Market Analytics and Technical Considerations
Key Points
Last week, the S&P 500 was able to surpass the upper limit of this year’s most circumspect 12-day range, but anticipation surrounding the “Fed tempo taper” was drastically dampened.
Although there are several important event risks in the upcoming weeks, before the actual year-end liquidity draining, this week’s price action may fall victim to anticipation of the Fed and ECB decisions the subsequent week.
The Australian ASX 200 is one important indicator that will get both its revised rate decision and 3Q GDP announcement.
S & P – Bearish
Investors attempted to capitalize on the fervor of a monetary policy regime that is cooling from the Fed, and S&P Bearish US equity indices made a significant effort to revive the choppy bullish trend that began in the middle of October this past week. The remarks made by Chairman Jerome Powell, in which he attempted to strike a balance between expectations by stating that a slower pace of tightening was on the horizon and announcing that the ultimate peak rate—also known as the “terminal rate”—would be higher than anticipated, provided the initial spark for bulls.
The markets initially ran on the tempo reference, with the Dow pushing to a technical “bull market” (20 percent from structural lows) and the S&P 500 rising above its 200-day moving average for the first time since April, despite the fact that neither reference was particularly novel from the central bank’s efforts to provide forward guidance over the past few months.

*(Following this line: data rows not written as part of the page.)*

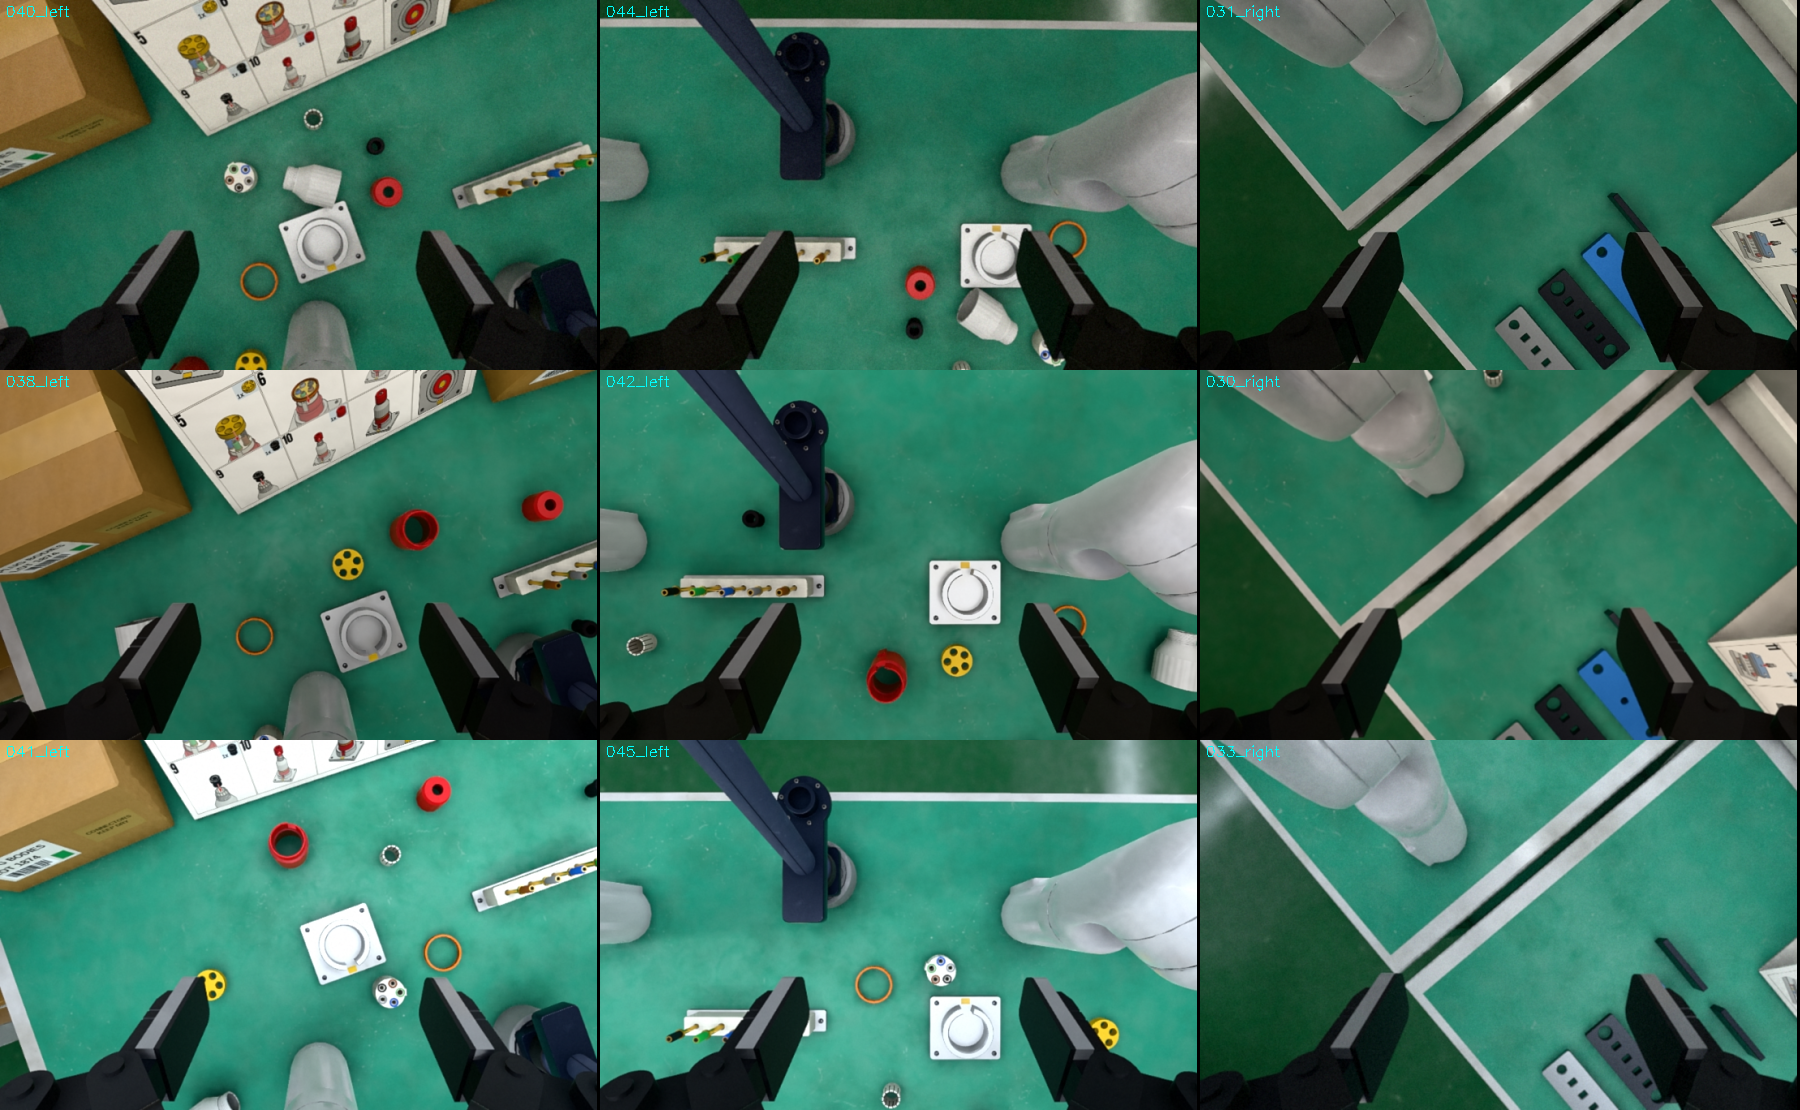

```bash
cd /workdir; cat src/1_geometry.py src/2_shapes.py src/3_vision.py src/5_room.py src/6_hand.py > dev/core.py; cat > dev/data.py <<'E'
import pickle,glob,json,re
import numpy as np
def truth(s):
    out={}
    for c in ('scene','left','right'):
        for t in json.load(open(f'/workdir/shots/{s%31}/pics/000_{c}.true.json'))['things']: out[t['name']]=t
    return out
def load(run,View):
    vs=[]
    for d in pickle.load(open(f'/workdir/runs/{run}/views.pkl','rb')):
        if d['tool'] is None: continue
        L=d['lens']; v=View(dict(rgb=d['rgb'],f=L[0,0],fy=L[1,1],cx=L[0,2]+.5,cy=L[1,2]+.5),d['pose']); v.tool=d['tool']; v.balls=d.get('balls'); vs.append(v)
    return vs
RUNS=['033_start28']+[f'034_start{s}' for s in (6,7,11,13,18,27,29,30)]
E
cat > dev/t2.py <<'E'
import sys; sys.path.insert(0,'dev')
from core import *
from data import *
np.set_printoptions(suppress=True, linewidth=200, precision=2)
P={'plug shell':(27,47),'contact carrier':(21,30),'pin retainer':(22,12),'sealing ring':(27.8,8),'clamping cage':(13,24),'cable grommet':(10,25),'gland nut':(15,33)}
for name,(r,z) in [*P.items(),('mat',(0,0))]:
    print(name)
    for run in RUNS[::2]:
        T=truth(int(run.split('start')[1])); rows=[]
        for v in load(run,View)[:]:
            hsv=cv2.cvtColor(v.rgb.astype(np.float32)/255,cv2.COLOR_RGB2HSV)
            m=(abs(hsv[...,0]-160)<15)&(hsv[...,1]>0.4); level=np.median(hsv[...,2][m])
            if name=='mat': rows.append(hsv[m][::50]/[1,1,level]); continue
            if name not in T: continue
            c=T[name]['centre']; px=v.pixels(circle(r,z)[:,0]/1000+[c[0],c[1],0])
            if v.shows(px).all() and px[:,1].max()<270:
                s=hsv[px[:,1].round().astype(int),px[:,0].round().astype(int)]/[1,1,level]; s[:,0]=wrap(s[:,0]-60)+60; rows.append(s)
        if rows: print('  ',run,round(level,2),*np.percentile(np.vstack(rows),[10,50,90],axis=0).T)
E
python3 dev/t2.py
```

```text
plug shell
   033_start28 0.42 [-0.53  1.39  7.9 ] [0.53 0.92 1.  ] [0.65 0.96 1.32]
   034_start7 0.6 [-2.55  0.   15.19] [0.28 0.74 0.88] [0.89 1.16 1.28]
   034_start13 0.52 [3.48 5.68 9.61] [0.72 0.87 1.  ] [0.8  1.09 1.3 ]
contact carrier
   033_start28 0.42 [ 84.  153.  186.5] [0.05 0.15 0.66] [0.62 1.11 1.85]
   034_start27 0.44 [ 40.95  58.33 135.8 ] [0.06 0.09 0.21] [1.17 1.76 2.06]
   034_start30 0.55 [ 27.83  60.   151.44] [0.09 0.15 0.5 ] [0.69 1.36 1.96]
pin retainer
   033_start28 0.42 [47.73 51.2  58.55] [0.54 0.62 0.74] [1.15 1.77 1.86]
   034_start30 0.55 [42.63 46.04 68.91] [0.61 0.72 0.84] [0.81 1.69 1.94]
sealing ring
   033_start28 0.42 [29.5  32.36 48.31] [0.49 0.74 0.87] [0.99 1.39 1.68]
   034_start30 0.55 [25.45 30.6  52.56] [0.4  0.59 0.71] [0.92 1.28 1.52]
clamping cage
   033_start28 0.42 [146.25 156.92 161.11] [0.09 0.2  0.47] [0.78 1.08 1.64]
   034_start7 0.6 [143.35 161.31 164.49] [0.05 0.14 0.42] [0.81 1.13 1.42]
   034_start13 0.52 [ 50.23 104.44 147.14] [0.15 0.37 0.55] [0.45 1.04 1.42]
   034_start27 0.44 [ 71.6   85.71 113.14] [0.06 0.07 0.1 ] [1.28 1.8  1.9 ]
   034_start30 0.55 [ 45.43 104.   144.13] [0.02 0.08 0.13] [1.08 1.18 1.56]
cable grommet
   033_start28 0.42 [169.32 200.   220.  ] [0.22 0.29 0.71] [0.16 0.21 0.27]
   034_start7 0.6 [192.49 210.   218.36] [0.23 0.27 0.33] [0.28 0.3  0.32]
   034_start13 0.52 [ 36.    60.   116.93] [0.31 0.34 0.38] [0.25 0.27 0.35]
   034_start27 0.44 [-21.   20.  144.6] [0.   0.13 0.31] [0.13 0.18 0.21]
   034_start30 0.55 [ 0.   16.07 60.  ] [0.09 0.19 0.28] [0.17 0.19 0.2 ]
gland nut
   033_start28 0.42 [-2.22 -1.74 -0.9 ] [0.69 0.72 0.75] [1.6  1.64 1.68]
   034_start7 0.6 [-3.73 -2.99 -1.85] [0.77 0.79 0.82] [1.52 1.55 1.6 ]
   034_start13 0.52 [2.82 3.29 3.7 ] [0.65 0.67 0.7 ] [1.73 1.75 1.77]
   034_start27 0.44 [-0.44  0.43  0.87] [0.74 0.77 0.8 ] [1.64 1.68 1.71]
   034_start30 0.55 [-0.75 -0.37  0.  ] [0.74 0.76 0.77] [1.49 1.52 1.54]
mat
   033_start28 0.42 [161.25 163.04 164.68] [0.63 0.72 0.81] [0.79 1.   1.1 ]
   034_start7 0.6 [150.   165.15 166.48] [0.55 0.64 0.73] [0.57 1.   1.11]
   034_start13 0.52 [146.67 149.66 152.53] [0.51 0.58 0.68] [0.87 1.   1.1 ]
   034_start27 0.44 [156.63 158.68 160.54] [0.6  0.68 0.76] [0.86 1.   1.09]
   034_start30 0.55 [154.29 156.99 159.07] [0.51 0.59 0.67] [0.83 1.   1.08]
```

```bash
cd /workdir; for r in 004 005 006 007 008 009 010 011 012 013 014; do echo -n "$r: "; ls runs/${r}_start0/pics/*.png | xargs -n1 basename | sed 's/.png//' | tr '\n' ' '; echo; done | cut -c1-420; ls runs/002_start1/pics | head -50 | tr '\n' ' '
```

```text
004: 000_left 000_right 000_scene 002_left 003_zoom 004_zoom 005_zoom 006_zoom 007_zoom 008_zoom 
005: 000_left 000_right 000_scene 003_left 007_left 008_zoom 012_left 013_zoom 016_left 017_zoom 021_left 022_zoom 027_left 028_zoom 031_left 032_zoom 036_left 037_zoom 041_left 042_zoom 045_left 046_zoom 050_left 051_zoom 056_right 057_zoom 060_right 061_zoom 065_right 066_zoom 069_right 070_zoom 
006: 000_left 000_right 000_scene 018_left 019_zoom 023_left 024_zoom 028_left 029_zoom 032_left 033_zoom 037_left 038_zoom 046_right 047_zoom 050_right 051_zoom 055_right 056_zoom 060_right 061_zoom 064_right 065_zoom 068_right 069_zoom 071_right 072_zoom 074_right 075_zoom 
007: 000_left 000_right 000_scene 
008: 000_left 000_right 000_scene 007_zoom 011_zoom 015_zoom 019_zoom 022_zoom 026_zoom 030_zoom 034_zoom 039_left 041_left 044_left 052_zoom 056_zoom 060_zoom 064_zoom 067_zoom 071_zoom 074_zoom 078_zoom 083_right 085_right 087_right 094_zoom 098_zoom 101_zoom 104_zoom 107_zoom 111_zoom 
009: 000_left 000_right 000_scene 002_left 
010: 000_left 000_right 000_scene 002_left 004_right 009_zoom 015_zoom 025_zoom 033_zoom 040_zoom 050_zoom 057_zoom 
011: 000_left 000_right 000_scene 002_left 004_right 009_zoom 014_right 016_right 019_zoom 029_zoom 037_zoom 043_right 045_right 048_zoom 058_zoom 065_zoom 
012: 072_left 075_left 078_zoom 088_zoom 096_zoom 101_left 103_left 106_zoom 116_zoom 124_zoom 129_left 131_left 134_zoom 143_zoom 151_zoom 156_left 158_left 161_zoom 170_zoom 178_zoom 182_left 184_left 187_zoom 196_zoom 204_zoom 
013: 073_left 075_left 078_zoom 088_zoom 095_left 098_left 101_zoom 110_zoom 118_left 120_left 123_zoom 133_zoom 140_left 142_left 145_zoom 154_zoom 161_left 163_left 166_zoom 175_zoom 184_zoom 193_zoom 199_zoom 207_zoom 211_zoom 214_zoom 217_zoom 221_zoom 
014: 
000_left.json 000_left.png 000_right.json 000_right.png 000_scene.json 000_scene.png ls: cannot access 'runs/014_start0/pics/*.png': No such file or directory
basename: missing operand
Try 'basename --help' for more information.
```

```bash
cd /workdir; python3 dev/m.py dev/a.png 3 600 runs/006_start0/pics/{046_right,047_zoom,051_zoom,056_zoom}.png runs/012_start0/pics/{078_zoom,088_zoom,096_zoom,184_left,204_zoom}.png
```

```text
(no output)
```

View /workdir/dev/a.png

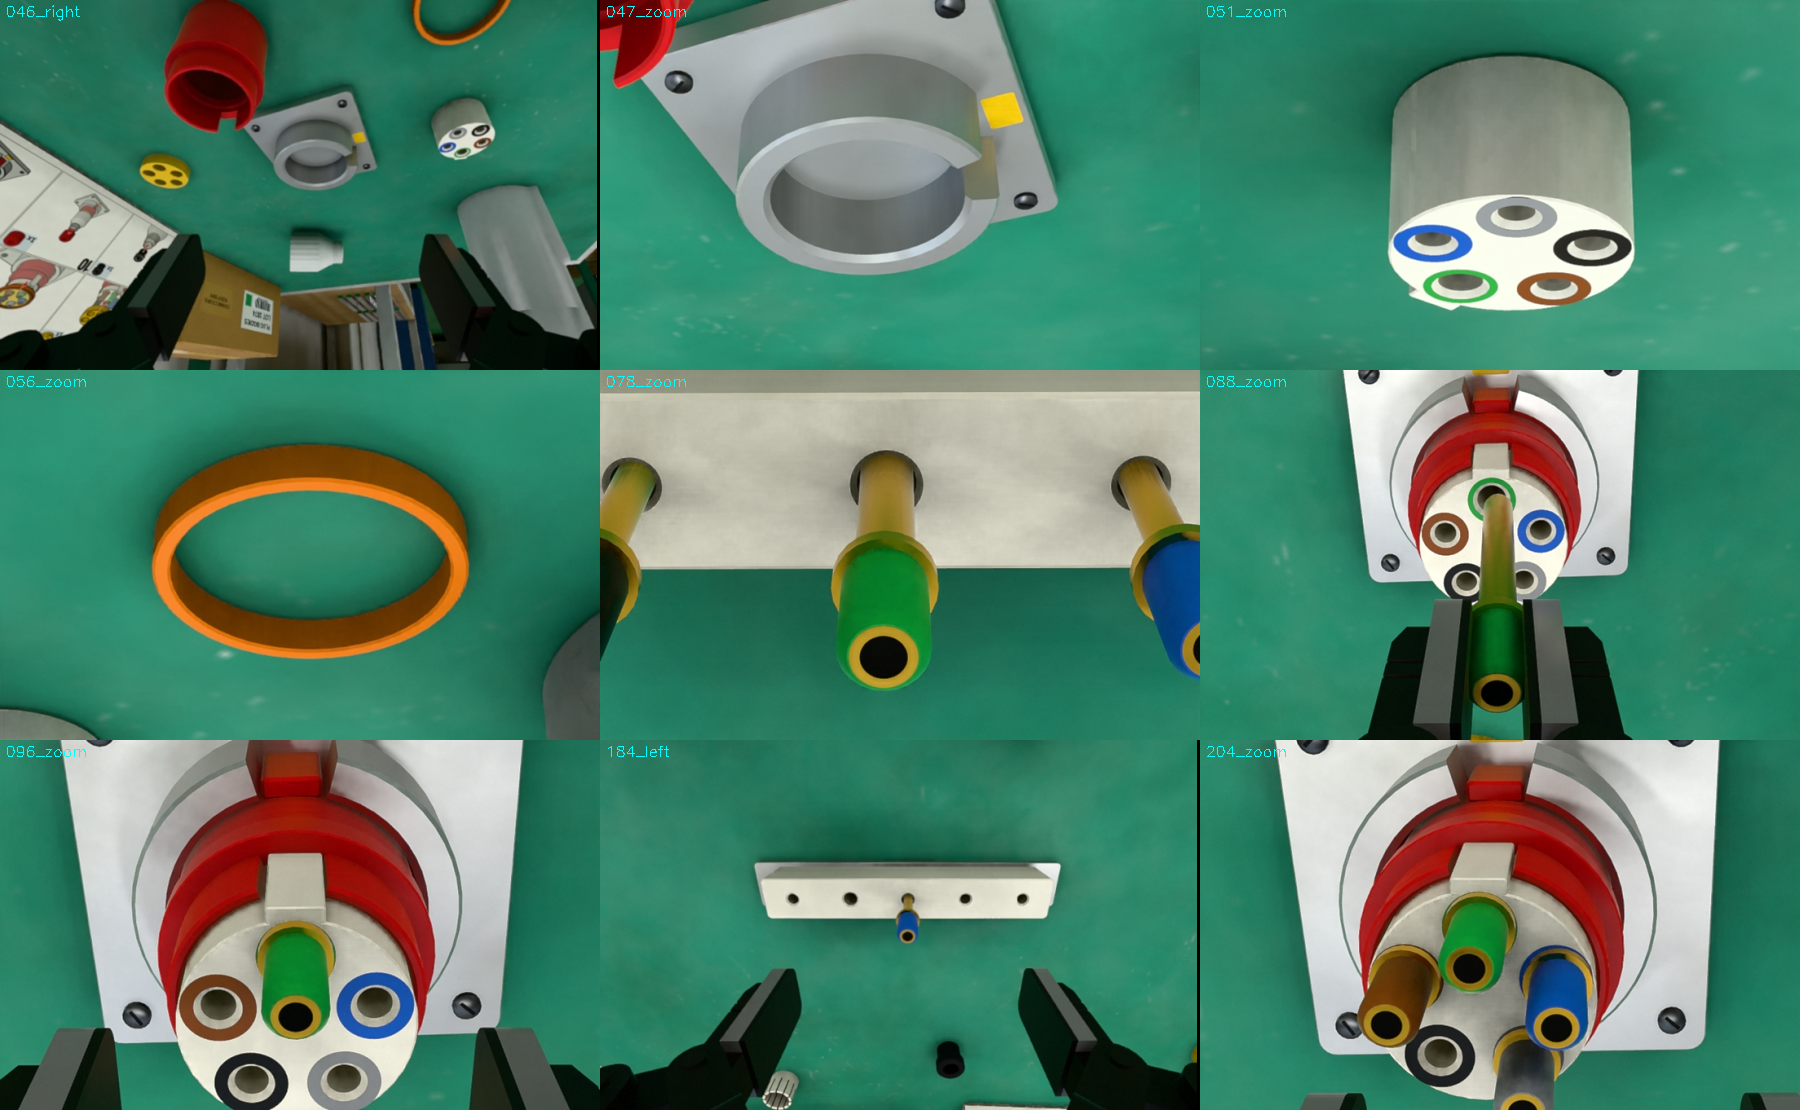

However, when the Fed’s preferred inflation indicator (the PCE deflator) failed to rouse any follow through despite its cooling and an NFPs beat ultimately knocked the market back, the optimism this would suggest was quickly called into question.
On a coasting “rates are slowing” theme, bulls could have taken a clear path, but now it’s a mess of nuance. Doubt will be a prominent feature of the landscape because the Fed is in its pre-FOMC meeting blackout period and cannot direct expectations while the actual decision is further out on December 14.Don’t forget that we’re also thinking about when and if a recession might happen. This concern will be highlighted by events like the ISM service sector activity report on Monday and the UofM consumer sentiment survey on Friday.
DAX 40: Bearish
The German DAX 40 index has returned to a technical “bull market” in a manner that is comparable to that of the US’s Dow Jones Industrial Average, albeit weeks earlier .The familiar draw of a recovery mentality across global equities, which appears more based on speculative appetite than genuine fundamental inspiration, provides the fundamental motivation for Europe’s largest economy. Winter will bring with it the long-standing concern that officials have had about energy prices and shortages in Europe. Economic distress will be pressed as a result of the EU agreeing to limit Russian oil exports to $60 and Brent oil continuing to trade at a premium of more than $5 per barrel to the WTI standard in the United States.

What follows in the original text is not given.